Andrej Fišan

Personal information
- Full name: Andrej Fišan
- Date of birth: 8 January 1985 (age 41)
- Place of birth: Brezno, Czechoslovakia
- Height: 1.87 m (6 ft 1+1⁄2 in)
- Position: Goalkeeper

Team information
- Current team: MFK Skalica
- Number: 30

Youth career
- Senica

Senior career*
- Years: Team / Apps / (Gls)
- 00000–2003: Senica
- 2003–2004: Myjava
- 2004–2005: Senica
- 2005–2007: Močenok
- 2007–2008: Brezová pod Bradlom
- 2009–2011: Senica / 5 / (0)
- 2011–2013: Táborsko / 7 / (0)
- 2013–2014: Dunajská Streda / 5 / (0)
- 2013–2014: → Skalica (loan)
- 2014–2018: Skalica / 41 / (0)

= Andrej Fišan =

Slovak footballer

Andrej Fišan (born 8 January 1985) was a Slovak football goalkeeper who last played for Slovak First Football League club MFK Skalica.

==Club career==

=== Early career ===
Fiša started his football career at FK Senica, where he went through all the youth categories.

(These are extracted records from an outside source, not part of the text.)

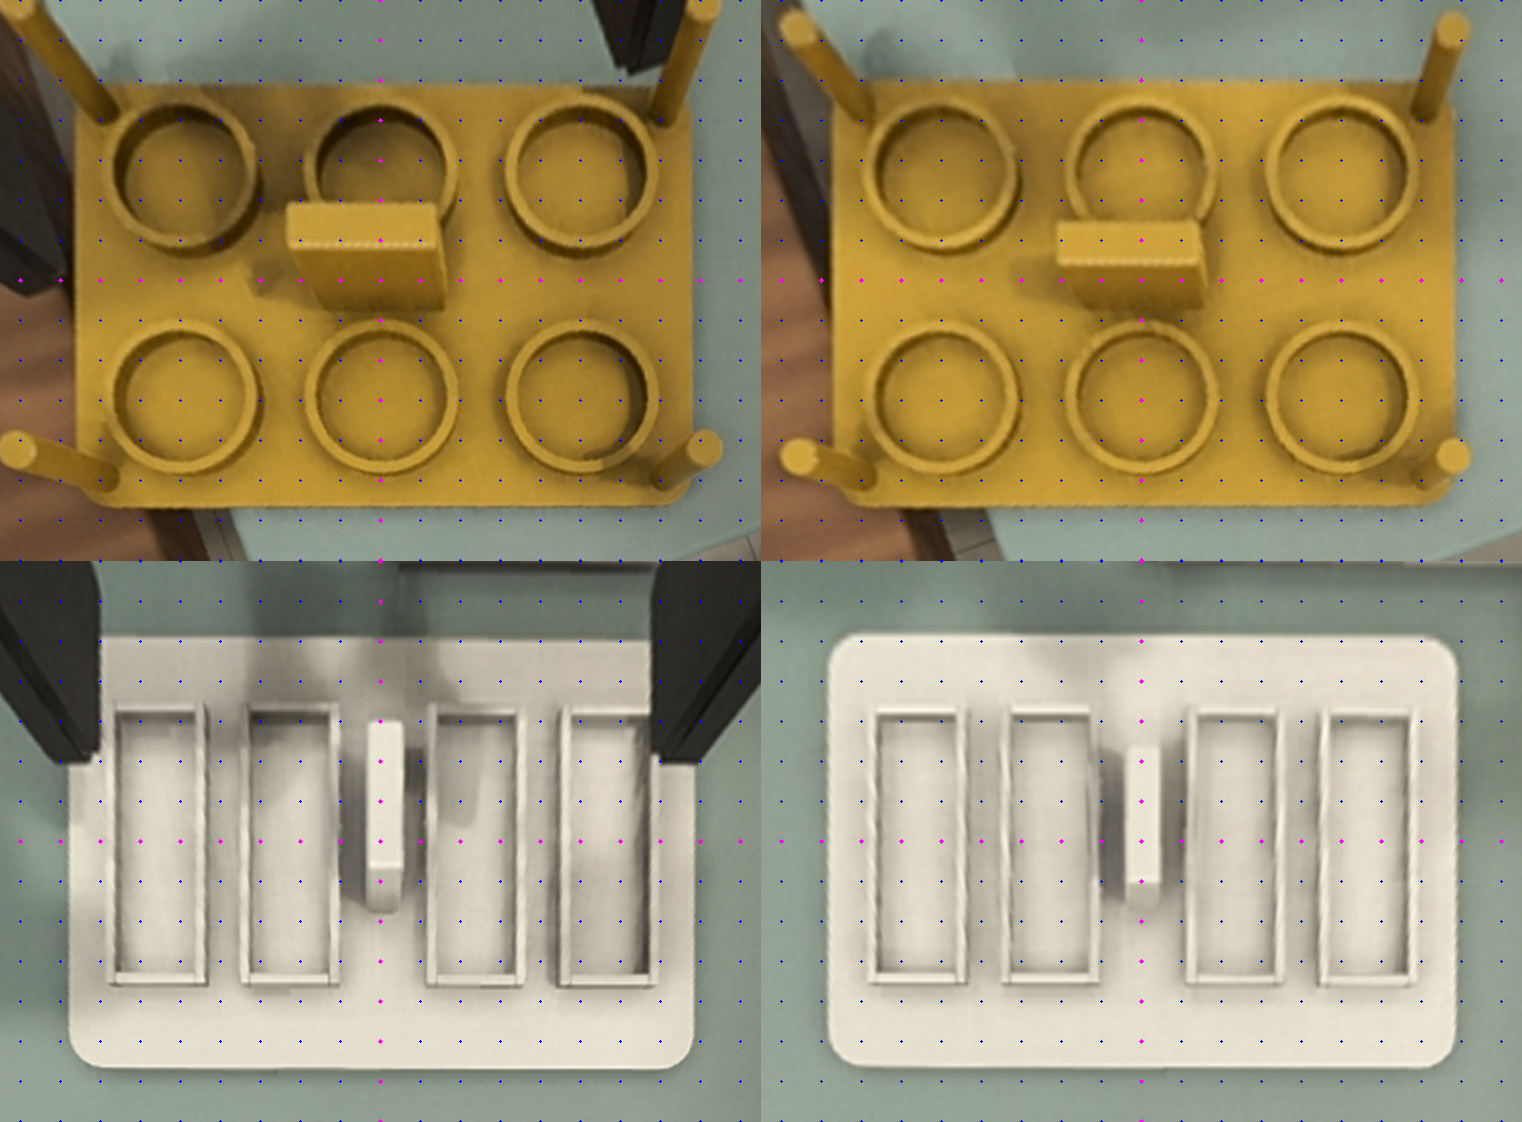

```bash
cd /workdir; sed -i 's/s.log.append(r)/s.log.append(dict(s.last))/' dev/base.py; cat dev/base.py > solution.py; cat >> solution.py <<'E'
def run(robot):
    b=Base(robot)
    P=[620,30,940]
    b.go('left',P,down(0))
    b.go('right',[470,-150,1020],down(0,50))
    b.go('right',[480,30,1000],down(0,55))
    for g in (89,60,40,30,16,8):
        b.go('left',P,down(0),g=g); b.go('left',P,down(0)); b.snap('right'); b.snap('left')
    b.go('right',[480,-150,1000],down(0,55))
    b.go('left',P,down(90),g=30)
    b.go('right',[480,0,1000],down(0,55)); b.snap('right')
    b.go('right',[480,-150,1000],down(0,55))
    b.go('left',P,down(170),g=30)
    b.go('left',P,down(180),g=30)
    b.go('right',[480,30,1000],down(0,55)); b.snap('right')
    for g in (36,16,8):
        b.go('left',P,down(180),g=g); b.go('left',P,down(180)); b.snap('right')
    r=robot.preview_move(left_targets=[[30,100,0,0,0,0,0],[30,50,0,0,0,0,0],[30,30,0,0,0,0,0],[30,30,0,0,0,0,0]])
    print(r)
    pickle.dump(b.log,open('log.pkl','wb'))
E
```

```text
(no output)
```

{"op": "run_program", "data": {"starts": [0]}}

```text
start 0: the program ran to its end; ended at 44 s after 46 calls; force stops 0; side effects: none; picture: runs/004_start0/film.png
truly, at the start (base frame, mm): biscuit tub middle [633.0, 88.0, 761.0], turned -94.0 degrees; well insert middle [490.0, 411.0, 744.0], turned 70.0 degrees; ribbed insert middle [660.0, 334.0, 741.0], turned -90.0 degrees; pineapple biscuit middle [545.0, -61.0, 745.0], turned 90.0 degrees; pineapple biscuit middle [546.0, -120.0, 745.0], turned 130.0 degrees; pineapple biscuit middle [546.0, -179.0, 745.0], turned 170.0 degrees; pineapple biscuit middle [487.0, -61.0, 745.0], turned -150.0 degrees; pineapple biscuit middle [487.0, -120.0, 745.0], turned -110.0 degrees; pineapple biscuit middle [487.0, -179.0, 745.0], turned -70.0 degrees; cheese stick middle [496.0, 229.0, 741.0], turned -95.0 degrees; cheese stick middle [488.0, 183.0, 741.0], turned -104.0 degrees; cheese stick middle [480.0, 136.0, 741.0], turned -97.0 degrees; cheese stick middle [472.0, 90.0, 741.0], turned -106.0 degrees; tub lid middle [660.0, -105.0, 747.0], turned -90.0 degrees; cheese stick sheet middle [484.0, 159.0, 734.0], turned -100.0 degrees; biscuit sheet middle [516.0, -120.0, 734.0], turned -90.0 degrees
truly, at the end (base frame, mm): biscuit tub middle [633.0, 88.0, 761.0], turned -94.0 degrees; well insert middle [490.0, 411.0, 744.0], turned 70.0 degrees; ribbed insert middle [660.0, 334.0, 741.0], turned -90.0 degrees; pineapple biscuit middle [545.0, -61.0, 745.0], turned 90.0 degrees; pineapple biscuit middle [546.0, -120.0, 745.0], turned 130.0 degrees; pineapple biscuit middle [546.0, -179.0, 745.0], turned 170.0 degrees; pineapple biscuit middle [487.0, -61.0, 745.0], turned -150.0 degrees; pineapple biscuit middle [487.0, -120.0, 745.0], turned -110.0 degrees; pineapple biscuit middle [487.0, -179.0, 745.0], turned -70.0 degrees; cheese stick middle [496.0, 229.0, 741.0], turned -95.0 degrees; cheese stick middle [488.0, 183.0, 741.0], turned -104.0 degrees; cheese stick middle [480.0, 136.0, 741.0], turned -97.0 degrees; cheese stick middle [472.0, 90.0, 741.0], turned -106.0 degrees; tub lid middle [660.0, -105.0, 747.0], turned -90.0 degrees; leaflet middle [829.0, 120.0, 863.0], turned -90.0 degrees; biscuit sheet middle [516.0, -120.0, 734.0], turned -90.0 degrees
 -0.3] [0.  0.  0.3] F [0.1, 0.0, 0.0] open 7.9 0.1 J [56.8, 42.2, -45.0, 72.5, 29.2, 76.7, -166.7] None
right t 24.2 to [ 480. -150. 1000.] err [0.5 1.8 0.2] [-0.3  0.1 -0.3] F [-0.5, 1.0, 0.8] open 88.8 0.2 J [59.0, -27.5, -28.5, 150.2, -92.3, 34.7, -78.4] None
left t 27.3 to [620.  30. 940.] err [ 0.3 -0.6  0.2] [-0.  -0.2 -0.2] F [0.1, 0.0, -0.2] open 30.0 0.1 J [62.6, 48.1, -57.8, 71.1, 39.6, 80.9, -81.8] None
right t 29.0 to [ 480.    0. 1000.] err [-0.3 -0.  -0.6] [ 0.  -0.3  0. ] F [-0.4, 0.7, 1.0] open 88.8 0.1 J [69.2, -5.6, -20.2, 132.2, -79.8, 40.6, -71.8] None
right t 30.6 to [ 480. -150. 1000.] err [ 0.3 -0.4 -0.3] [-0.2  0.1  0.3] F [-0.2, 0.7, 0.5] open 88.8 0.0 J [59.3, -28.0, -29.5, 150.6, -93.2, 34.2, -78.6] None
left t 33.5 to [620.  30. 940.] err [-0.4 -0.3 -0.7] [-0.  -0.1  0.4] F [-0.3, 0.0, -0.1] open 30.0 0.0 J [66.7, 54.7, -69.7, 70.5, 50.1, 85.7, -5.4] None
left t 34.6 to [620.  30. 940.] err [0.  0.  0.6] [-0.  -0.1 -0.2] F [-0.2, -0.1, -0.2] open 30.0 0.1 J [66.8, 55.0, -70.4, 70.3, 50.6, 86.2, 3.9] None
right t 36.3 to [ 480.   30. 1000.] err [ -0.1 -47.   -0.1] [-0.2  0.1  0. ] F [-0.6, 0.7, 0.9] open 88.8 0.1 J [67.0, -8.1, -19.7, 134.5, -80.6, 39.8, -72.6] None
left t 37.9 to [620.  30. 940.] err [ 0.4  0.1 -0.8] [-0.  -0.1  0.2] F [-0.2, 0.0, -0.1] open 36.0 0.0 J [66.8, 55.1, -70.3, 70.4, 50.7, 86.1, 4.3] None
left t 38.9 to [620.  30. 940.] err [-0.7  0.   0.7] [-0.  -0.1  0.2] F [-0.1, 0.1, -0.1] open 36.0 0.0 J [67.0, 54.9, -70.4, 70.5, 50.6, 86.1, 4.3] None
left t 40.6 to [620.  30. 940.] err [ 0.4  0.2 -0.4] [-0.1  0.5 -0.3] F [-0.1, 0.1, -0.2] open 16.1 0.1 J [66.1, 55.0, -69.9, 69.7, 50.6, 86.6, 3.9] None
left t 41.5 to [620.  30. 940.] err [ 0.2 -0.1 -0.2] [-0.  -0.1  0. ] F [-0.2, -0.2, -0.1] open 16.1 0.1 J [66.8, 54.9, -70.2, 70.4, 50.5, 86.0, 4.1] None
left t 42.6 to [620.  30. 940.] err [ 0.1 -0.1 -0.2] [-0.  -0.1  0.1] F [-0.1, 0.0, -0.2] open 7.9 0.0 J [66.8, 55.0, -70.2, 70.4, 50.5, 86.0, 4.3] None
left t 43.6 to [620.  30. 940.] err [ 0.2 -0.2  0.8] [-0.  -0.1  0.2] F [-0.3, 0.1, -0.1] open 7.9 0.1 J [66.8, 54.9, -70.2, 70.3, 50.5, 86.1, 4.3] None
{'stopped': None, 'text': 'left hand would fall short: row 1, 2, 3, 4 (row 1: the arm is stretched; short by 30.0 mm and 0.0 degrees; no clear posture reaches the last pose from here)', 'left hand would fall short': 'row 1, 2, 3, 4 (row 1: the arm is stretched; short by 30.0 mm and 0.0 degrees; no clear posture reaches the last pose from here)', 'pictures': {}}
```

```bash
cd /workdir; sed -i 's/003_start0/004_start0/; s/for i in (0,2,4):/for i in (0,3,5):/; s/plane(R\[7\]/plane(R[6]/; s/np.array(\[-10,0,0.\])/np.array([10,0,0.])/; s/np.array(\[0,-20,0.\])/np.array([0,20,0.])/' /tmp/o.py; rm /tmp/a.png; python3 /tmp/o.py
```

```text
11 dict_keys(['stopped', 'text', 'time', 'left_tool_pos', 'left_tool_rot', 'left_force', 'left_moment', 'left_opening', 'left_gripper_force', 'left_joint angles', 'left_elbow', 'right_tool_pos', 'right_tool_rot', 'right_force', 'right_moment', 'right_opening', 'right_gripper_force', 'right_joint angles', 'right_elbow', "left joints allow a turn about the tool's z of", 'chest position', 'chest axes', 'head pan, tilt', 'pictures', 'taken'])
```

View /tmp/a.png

Later he worked his way up to the first team. Before the 2003/04 season, he transferred to TJ Spartak Myjava, from where he returned to Senica after a year. In August 2005, he became a player of ŠK Eldus Močenok. In the summer of 2007, Fišan headed to FK ŠVS Bradlan Brezová pod Bradlom, after an unsuccessful trial at Diósgyőri VTK.

=== Later career ===
In the winter transfer period of the 2008/09 season, Fišan returned to Senica for the second time. He played for the team in the 4th league and, after the club merged with FK Inter Bratislava in the summer of 2009, he played for the team in the top competition. In July 2011, Fišan signed for the Czech club FC Silon Táborsko. Before the 2013/14 season, he returned to Slovakia, joining DAC 1904 Dunajská Streda.

=== MFK Skalica ===
In September 2013, he went on loan to MFK Skalica. In the spring of 2014, he helped the team to advance to the 2nd league and in the summer of 2014, he transferred to the team. In the 2014/15 season, he advanced with the team to the First Football League. He made his first division debut in the Skalica jersey in a 4–1 loss against ŠK Slovan Bratislava. In 12 games, Fišan would keep only one clean sheet in a 0–0 draw against his former club Spartak Myjava.

In 2018, Fišan retired from professional football.